There has been some proposed legislation to this end; Rep. Ilhan Omar (D-Minn) introduced the Emergency Rent and Mortgage Cancellation Act, which would suspend rent and mortgage payments for the duration of the pandemic in the United States. “It would do so by creating a fund for landlords to recoup rent, but that would also require them to abide by just cause eviction and rent control,” says John Washington, an organizer with People’s Action, which is pushing for the bill. “If you take this money from the government, you’re agreeing that you’re not going to extract any more out of tenants in the future.” In New York state, similar legislation has already been introduced.

“There are so many variables as to why people are unable to afford rent right now, and all of those variables are beyond people’s control. So by canceling rent, effectively you are eliminating that insecurity for folks,” says Jen Chantrtanapichate, a climate justice and community organizer in New York City.

There are also rent and economic relief bills working their way through Congress: in late June, the House passed the Emergency Protection and Housing Relief Act of 2020, introduced by Rep.
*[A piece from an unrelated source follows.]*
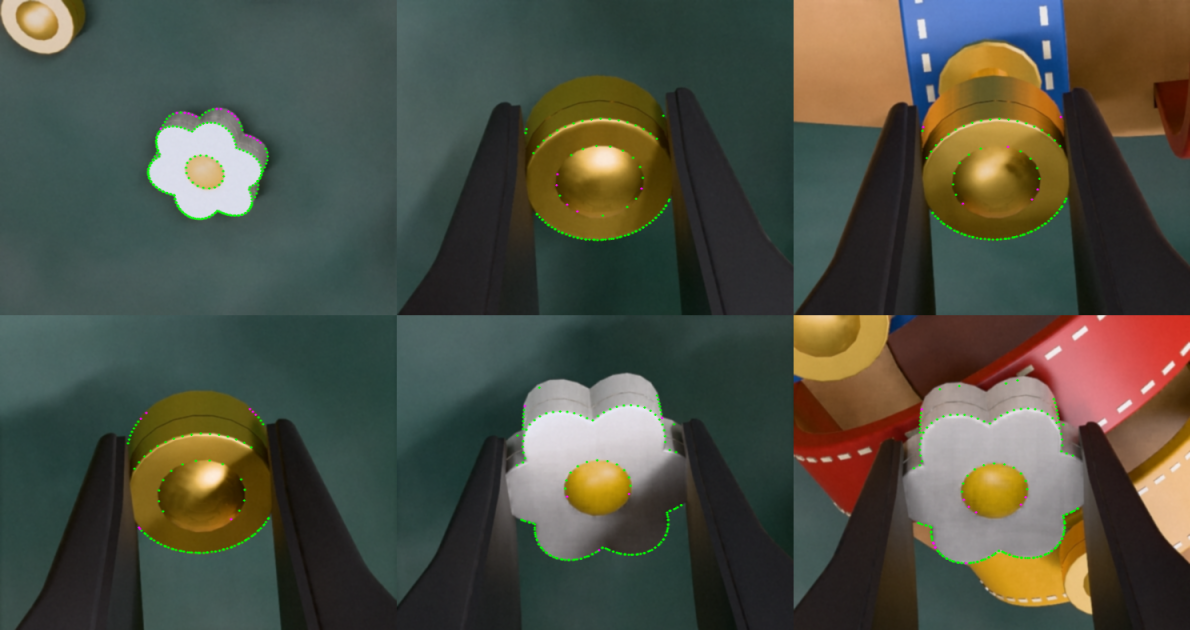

Maxine Waters (D-Cal), which wouldn’t cancel rent but would allocate $100 billion in rental assistance and extend the federal eviction moratorium instated by the CARES Act through March. In an attempt to expedite relief, this Act pulls from the provisions of the HEROES Act, the second stimulus bill that passed in the House in May, yet has remained stalled in the Senate. Sen. Elizabeth Warren (D-Ma) also introduced a bill that would impose a national moratorium on evictions, going beyond the CARES Act to include almost all renters, through March.

Without comprehensive policy, homeless shelters will continue to be many people’s only option for weathering the pandemic or a disaster. The Good Shepherd Center could be operating in a state of emergency for months on end. In the aftermath of a hurricane, Katrina Knight says there’s a feeling that every day will get better and the worst has passed, but there is no longer that assurance.. “We can’t look too far out because there’s no point to it,” says Knight. “There is no light at the end of the tunnel.”